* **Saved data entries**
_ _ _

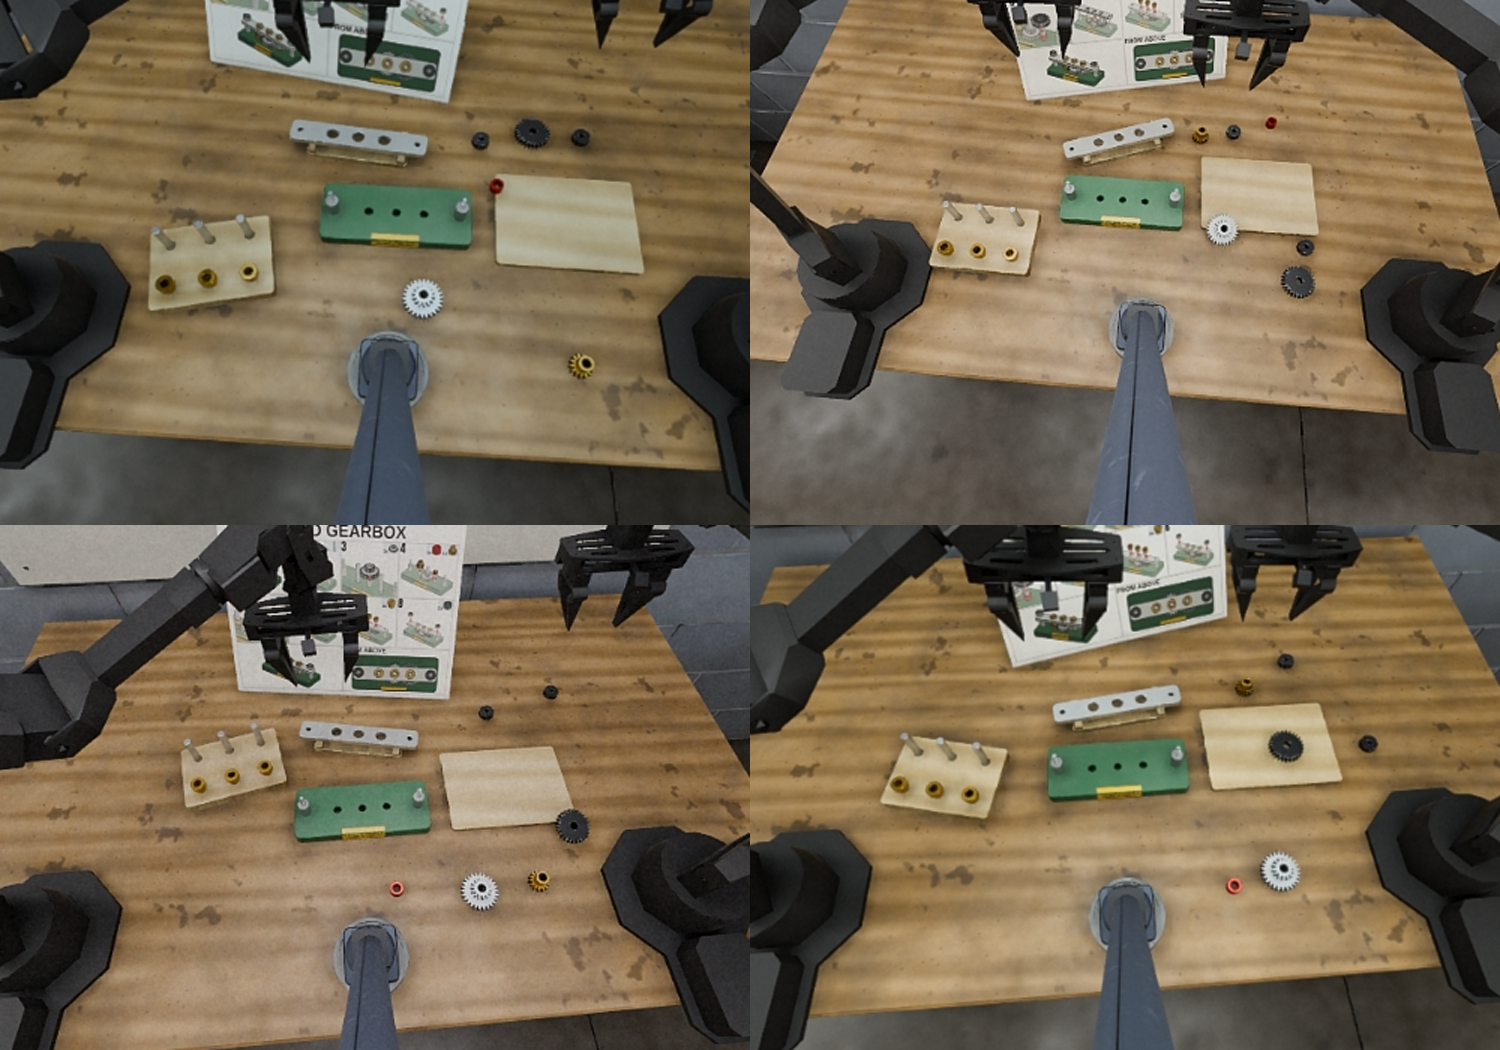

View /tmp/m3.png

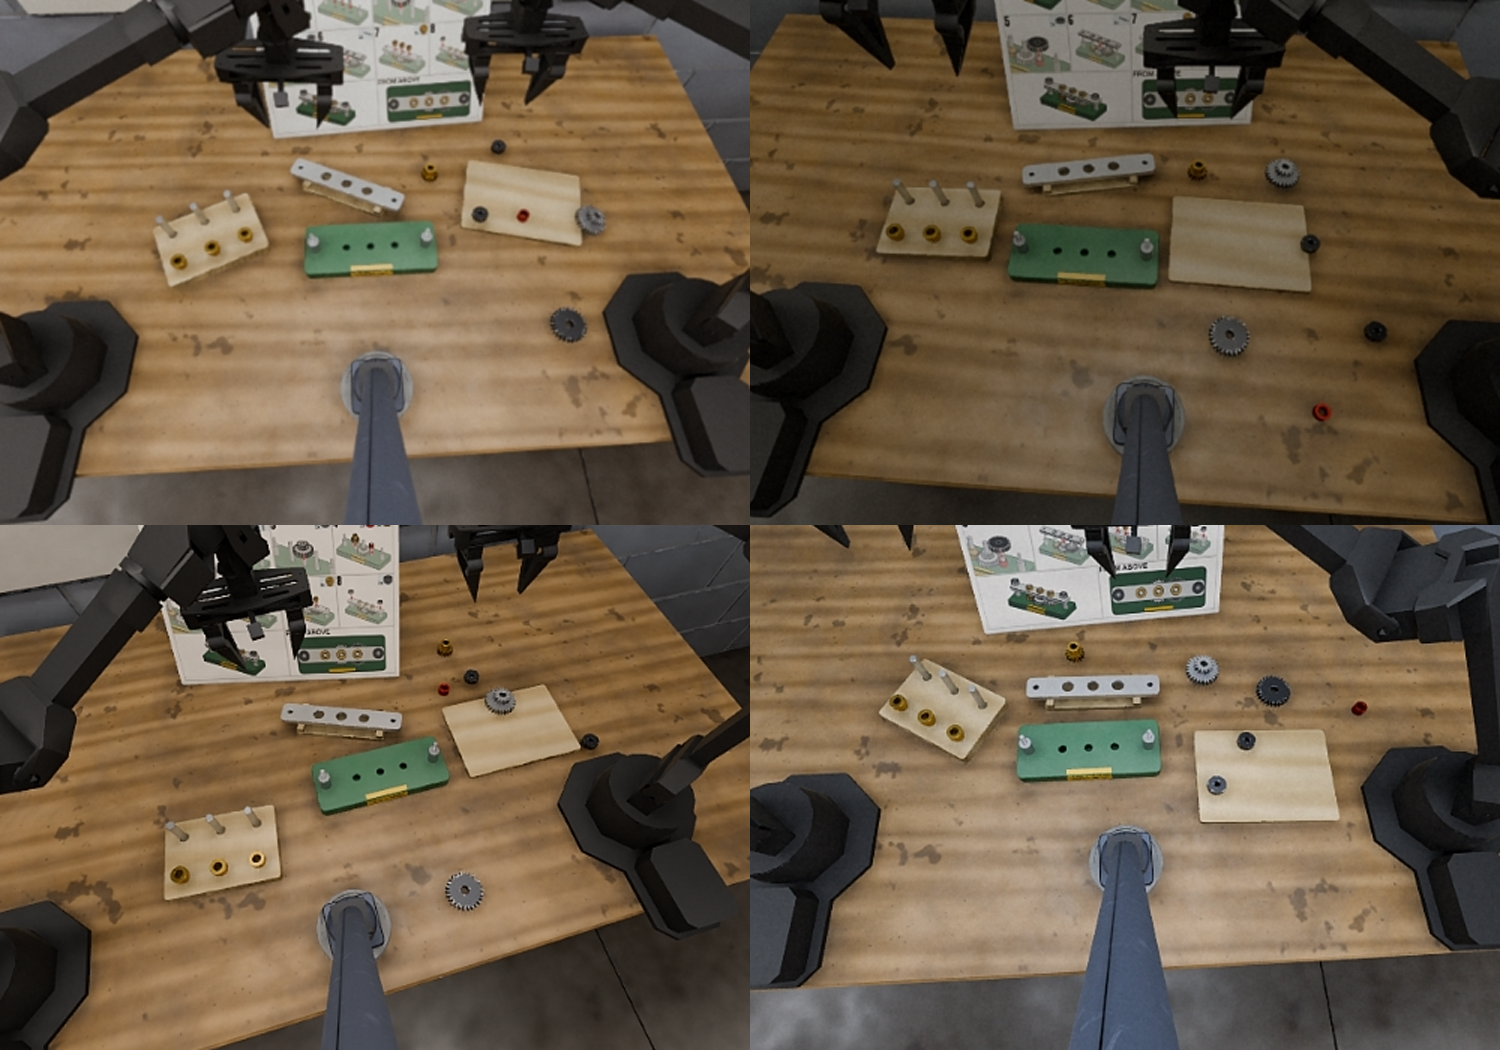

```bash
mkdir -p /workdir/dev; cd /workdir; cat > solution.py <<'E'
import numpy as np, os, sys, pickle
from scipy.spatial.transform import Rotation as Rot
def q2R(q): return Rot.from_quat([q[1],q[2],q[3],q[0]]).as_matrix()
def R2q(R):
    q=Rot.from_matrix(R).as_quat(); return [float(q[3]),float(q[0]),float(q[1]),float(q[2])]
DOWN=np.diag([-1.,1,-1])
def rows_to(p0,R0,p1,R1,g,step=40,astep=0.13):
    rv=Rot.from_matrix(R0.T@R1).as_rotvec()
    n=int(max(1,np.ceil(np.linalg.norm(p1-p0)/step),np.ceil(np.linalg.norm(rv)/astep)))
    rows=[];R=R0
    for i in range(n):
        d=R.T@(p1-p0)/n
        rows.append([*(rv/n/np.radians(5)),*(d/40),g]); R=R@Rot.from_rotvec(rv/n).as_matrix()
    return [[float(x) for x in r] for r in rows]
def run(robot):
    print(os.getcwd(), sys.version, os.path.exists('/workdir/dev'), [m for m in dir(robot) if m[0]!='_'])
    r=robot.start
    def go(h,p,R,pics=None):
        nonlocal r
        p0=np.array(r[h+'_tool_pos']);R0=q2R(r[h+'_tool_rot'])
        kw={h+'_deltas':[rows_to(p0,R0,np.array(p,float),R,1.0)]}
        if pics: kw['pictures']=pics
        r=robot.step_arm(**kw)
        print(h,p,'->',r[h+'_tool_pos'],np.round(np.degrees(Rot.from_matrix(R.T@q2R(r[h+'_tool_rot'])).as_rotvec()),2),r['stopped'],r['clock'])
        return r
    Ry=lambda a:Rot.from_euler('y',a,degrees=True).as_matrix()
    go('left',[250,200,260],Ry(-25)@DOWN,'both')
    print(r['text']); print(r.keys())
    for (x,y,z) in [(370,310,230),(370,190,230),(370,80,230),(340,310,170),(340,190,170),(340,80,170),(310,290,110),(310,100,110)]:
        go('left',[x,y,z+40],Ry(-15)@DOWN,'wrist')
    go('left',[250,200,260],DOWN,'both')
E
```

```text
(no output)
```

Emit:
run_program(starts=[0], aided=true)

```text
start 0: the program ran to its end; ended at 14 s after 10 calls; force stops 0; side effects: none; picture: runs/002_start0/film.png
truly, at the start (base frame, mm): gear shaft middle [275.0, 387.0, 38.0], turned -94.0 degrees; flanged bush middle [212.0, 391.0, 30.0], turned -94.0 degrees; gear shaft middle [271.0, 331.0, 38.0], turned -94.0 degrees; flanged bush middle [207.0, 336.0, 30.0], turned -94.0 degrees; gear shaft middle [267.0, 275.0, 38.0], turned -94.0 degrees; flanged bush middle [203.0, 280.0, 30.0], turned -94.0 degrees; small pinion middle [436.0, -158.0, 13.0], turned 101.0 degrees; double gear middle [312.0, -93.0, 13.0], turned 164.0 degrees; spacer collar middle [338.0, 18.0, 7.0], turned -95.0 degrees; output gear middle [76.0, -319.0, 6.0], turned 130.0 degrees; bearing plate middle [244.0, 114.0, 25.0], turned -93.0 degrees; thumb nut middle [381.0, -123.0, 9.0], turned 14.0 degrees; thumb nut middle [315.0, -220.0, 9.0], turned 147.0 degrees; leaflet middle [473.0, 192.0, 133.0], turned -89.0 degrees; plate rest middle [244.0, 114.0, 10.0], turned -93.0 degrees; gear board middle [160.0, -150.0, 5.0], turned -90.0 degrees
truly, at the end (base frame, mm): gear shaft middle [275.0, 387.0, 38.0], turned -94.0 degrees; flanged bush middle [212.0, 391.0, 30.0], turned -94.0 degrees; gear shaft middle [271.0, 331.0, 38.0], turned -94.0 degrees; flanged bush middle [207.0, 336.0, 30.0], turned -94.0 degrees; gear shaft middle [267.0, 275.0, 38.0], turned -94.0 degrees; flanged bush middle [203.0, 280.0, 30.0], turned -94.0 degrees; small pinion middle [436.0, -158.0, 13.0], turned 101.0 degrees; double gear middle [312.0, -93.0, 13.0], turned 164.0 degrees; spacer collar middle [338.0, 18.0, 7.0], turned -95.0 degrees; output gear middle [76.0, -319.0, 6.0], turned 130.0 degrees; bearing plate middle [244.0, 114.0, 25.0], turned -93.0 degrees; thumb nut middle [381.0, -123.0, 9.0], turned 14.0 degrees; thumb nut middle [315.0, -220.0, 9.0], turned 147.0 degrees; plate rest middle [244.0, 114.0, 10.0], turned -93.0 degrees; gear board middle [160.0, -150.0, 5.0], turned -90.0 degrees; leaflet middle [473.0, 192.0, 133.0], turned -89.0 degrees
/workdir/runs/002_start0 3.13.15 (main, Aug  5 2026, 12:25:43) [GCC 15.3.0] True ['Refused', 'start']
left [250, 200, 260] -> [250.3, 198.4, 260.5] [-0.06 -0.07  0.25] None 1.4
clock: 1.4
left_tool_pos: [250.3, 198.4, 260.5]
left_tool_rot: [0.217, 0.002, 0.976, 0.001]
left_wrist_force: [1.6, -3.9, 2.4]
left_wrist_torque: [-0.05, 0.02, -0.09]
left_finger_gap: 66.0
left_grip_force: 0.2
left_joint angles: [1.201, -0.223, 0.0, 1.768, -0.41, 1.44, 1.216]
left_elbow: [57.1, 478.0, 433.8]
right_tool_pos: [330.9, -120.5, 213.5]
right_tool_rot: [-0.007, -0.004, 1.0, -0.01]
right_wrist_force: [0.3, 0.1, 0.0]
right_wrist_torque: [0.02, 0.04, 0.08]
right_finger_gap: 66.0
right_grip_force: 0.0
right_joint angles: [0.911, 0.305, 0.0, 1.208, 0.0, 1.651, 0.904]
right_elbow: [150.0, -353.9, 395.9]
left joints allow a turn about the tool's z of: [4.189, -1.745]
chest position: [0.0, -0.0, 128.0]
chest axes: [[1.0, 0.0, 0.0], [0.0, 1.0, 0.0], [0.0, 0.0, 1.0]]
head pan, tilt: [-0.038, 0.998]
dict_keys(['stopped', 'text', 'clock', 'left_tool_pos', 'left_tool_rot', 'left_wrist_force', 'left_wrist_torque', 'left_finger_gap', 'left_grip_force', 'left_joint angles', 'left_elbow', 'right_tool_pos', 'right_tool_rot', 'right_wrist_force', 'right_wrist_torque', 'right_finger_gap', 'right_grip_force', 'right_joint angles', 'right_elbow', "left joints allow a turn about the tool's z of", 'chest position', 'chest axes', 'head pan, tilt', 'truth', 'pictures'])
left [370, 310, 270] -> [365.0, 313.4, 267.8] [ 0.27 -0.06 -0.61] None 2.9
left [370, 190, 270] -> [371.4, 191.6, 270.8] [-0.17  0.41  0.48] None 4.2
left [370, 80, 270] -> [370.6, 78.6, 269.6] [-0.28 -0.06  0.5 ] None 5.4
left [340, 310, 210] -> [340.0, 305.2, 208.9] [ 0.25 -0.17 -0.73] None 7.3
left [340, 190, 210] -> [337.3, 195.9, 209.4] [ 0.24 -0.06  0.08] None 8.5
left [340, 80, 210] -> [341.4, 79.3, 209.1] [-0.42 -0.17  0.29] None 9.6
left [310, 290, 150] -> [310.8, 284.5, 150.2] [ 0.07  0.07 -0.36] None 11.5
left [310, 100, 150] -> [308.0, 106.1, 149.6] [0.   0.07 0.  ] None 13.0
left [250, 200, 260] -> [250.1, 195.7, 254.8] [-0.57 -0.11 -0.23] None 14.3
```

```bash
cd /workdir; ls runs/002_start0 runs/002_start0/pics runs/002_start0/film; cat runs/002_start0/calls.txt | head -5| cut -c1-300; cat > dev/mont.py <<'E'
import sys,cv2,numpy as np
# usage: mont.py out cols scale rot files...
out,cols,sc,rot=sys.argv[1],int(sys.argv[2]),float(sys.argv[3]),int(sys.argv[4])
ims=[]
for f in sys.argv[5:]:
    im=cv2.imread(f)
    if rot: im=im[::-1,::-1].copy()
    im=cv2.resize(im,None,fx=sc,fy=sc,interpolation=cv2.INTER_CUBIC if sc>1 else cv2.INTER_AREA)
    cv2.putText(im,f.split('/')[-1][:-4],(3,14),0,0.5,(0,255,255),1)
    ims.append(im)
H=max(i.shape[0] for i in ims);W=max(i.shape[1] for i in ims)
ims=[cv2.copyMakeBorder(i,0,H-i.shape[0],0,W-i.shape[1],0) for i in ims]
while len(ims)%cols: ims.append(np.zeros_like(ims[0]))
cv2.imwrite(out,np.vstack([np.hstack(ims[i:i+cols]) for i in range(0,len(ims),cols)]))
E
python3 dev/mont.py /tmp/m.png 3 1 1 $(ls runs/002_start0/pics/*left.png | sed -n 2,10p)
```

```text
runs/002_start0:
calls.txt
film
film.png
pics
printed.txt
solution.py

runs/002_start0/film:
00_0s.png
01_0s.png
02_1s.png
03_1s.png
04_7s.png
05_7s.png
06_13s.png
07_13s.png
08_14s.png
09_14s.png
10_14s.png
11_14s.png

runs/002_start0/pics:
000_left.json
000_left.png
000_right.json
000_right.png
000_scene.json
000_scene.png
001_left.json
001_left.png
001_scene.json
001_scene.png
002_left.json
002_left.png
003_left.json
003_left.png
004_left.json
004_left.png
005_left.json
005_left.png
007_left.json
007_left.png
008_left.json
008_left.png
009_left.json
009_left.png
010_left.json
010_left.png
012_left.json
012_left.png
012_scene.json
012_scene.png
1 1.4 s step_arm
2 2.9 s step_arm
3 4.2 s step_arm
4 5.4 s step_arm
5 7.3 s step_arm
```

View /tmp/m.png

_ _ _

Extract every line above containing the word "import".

import numpy as np, os, sys, pickle
from scipy.spatial.transform import Rotation as Rot
import sys,cv2,numpy as np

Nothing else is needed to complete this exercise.